Despite the divergence in bacterial community composition among nests during incubation, there were several common patterns suggesting a presence of some universal effects of incubation. Two out of 10 most abundant genera showed significant changes in abundance in almost all incubated nests: Pseudomonas decreased and Bacillus increased. Pseudomonas includes opportunistic human pathogens, such as P. aeruginosa [34] and P. oryzihabitans [35], [36] and a fish pathogen, P. plecoglossicida [37]. On the other hand, the majority of Bacillus are harmless [38] and some are reported to produce antibiotics (e.g. B. pumilus, B. brevis, B. subtilis, B. firmus, B. licheniformis, B. mycoides, and B. circulars; [39][41]). Some of the sequences that were obtained seemed to match those of antibiotic-producing Bacillus (B. sutilis, B. pumilus, and B. licheniformis). Thus, our results suggest that incubation causes a decrease of potentially pathogenic bacteria that is associated with an increase of non-pathogenic or antibiotic-producing bacteria.

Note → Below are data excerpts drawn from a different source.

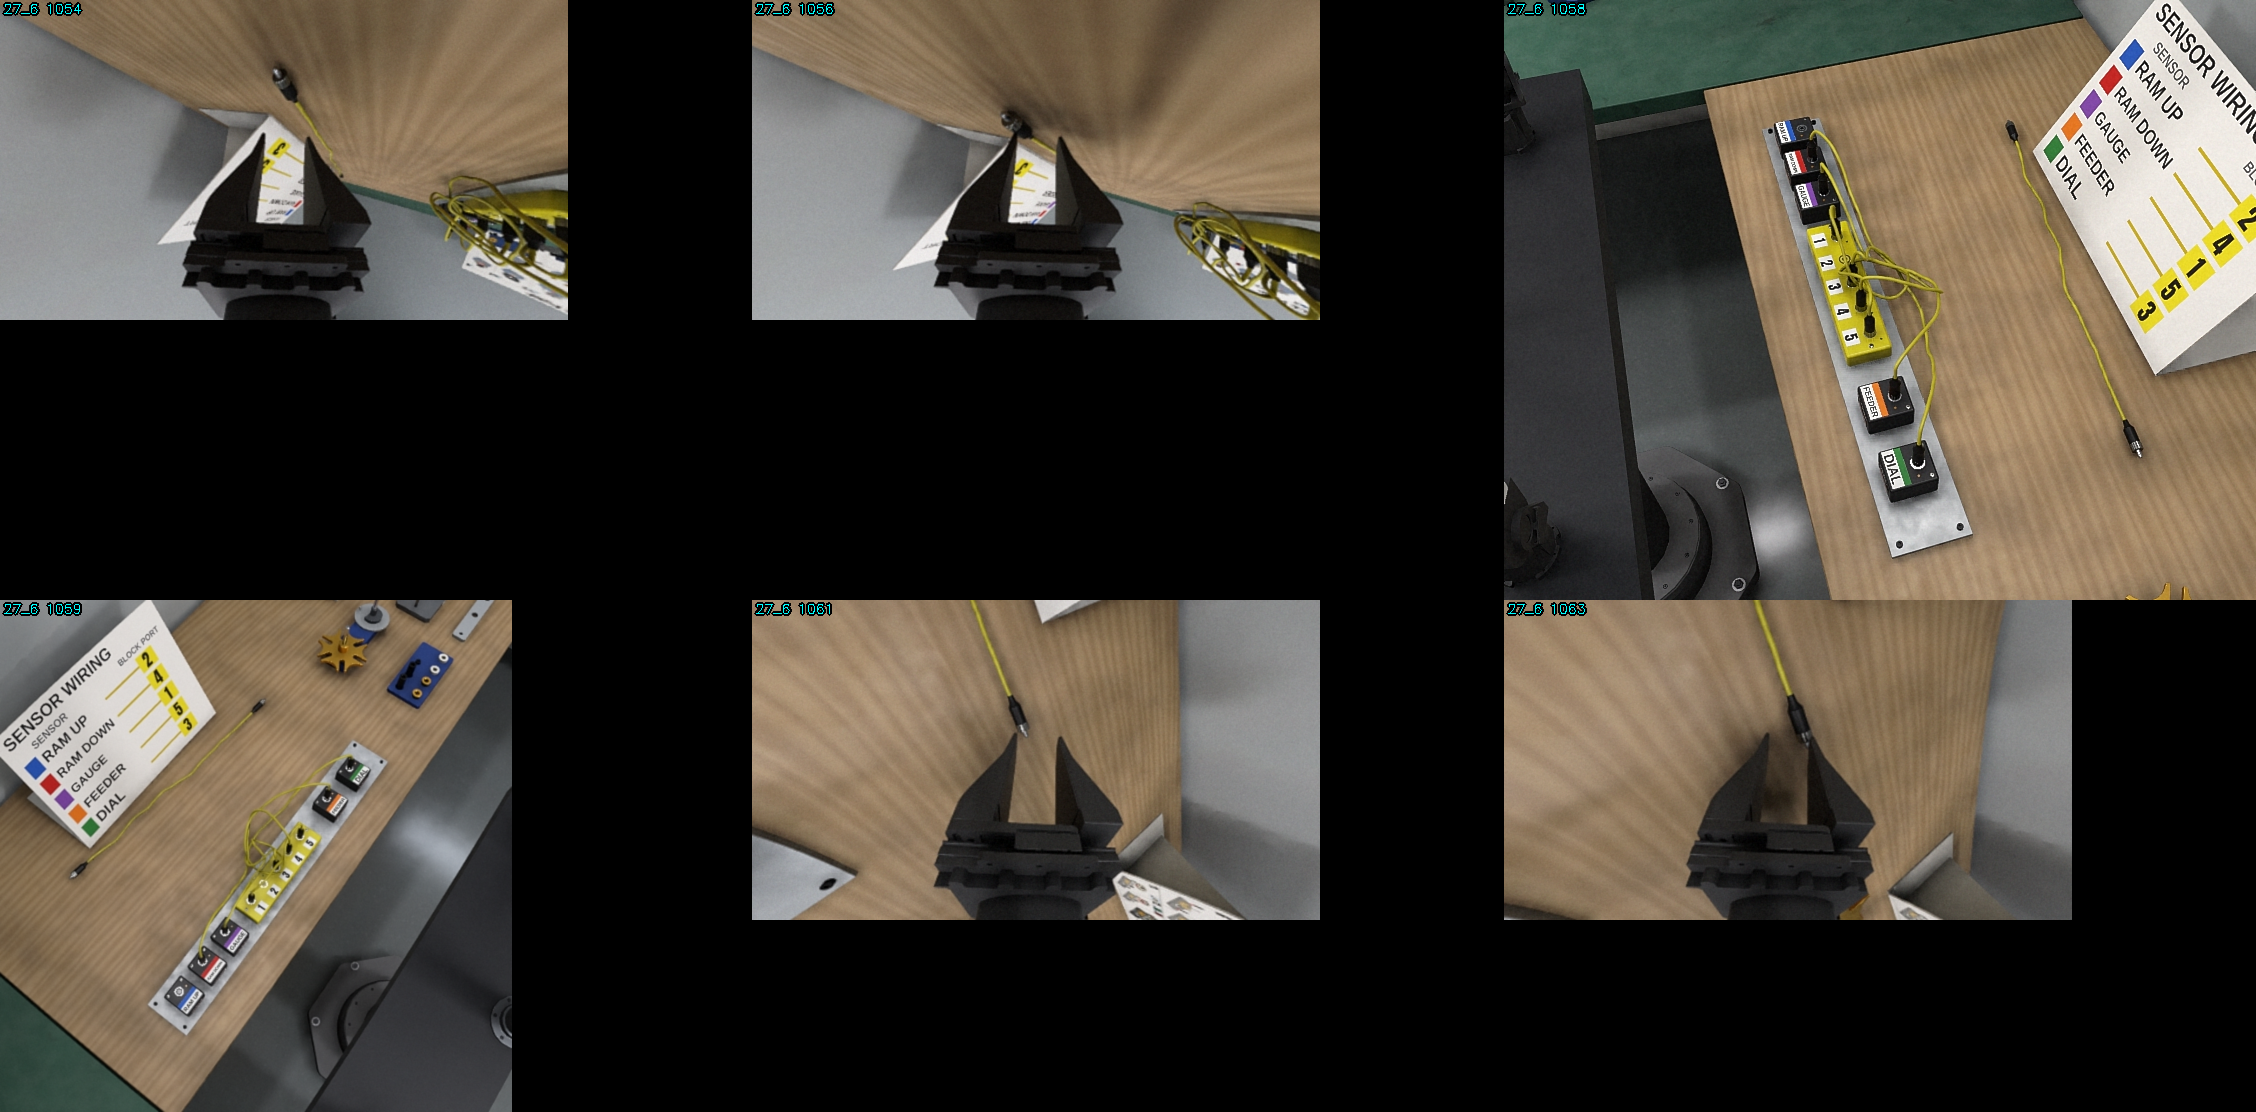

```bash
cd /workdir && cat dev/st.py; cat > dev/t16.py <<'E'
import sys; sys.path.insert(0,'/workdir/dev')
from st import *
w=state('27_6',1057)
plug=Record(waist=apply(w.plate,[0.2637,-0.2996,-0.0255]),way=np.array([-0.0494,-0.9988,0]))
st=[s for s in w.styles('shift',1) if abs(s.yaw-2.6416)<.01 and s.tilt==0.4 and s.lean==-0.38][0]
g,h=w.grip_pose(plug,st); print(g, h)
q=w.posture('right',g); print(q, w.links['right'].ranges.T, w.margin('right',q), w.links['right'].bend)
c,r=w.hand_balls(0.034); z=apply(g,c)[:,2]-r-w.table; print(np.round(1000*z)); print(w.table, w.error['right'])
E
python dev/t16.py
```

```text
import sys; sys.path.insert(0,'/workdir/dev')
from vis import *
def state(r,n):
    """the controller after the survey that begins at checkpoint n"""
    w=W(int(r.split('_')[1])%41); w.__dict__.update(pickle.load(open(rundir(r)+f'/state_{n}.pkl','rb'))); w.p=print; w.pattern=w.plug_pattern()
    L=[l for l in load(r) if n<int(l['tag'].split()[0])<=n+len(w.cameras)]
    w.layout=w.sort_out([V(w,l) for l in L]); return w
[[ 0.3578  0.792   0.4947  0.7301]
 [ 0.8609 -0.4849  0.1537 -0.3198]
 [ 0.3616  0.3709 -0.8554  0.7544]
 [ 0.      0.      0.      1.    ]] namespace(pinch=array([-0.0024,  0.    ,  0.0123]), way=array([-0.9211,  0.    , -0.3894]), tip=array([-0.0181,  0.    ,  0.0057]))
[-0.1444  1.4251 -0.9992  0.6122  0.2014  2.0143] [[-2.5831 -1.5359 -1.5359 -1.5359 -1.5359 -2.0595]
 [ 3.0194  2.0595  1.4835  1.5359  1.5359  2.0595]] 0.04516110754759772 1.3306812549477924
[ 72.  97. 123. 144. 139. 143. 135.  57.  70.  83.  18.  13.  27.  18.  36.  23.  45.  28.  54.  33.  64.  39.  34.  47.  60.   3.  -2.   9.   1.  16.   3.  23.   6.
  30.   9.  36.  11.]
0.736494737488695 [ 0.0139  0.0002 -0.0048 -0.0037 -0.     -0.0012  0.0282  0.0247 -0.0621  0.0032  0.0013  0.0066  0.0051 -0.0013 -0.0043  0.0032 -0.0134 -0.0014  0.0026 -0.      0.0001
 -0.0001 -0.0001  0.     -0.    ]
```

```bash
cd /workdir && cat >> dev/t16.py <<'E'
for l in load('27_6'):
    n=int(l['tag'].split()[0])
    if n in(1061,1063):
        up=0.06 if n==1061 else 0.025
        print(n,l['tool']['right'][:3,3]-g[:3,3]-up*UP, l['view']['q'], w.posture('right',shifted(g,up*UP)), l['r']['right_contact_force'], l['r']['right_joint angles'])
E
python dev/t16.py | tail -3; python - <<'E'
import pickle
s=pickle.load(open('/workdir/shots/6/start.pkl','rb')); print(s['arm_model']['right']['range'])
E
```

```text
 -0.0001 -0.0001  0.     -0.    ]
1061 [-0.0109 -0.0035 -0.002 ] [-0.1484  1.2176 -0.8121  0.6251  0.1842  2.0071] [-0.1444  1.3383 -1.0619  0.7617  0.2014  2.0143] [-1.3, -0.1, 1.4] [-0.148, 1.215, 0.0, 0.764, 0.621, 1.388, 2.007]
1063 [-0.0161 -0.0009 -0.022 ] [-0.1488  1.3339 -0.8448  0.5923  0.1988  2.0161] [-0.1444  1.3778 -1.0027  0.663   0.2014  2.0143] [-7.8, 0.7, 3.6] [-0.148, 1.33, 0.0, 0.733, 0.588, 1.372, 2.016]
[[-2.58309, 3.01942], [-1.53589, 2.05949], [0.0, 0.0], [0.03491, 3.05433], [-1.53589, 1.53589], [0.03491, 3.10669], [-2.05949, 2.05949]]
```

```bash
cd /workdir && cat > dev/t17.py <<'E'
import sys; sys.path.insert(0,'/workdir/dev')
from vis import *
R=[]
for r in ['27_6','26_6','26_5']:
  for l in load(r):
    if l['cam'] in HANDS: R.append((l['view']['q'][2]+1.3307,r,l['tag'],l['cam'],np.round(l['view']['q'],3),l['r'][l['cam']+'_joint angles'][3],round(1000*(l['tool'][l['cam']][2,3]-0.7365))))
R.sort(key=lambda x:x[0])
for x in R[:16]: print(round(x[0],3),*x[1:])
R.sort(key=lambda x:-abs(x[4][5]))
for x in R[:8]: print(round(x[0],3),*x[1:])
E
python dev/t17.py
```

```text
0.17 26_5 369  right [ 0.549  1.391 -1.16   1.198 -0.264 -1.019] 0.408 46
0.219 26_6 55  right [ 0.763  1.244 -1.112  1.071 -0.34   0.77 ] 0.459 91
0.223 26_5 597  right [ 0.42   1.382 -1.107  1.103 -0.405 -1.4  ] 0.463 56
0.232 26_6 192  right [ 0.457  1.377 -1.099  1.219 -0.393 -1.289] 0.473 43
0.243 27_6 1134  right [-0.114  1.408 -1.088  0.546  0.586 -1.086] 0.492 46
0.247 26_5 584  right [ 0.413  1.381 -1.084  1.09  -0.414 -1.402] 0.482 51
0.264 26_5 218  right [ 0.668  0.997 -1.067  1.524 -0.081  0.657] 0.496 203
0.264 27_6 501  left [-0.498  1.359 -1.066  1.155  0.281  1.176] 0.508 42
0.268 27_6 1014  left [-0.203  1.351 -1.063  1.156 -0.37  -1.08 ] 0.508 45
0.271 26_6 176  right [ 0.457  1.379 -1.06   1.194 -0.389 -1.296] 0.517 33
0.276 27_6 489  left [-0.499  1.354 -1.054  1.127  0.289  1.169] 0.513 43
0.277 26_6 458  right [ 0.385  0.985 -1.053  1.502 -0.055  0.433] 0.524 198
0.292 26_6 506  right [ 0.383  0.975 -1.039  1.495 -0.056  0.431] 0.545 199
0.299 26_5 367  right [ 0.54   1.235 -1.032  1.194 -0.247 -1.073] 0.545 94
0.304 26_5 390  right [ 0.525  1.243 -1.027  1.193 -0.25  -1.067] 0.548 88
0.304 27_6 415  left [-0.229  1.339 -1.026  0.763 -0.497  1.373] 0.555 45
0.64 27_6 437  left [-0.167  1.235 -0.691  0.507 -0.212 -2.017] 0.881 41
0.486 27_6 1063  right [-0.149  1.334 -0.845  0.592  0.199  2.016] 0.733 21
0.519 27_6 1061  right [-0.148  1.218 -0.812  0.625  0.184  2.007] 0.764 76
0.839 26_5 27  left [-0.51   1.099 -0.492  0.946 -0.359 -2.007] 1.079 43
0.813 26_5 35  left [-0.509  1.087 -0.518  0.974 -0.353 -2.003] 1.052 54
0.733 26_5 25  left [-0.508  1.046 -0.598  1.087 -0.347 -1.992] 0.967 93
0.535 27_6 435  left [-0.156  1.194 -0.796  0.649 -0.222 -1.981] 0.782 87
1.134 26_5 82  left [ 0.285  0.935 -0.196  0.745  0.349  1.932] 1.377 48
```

The selective effect of incubation on the changes in the abundance of two specific genera (Bacillus and Pseudomonas), as well as the decrease in microbial diversity and increase in total microbial abundance, can result from three interacting mechanisms. First, the incubating bird may directly increase the presence and abundance of some antibiotic-producing (or bacteriocin-producing bacteria) by transferring them from bird's body or feathers to the eggshell, or by transferring the antibiotics produced by bacteria on feathers to the eggshell. For instance, if Bacillus spp., known to be present on bird feathers [42], [43], produced antibiotics that suppress other bacteria, including pathogenic ones such as Pseudomonas spp. [44], this could explain the compositional change in eggshell microbes that was observed in our study. The antibiotics produced by Bacillus [45] have already been proposed as a defense mechanism against pathogens in birds [46]. Hence, if the antibiotics from Bacillus negatively affected other microbes, both pathogenic and non-pathogenic, it could result in lower microbial diversity after incubation. The observed relationship between increase of total abundance and decrease of community diversity is consistent with the classical theory of species diversity [47] and with modern understanding of competitive interactions in microbial communities [48], [49] when some quickly growing species with higher competitive abilities (e.g. production of antibiotics) may eliminate other species leading to a decrease in community diversity. Total increase in abundance in this case may be hypothetically promoted by a removal of negative competition-mediated effects on population growth of the remaining species in the community. Similar mechanisms based on negative competition-mediated effects have already been documented in bacterial communities where high diversity and competition among diverse taxa lead to a collapse in total abundance [50].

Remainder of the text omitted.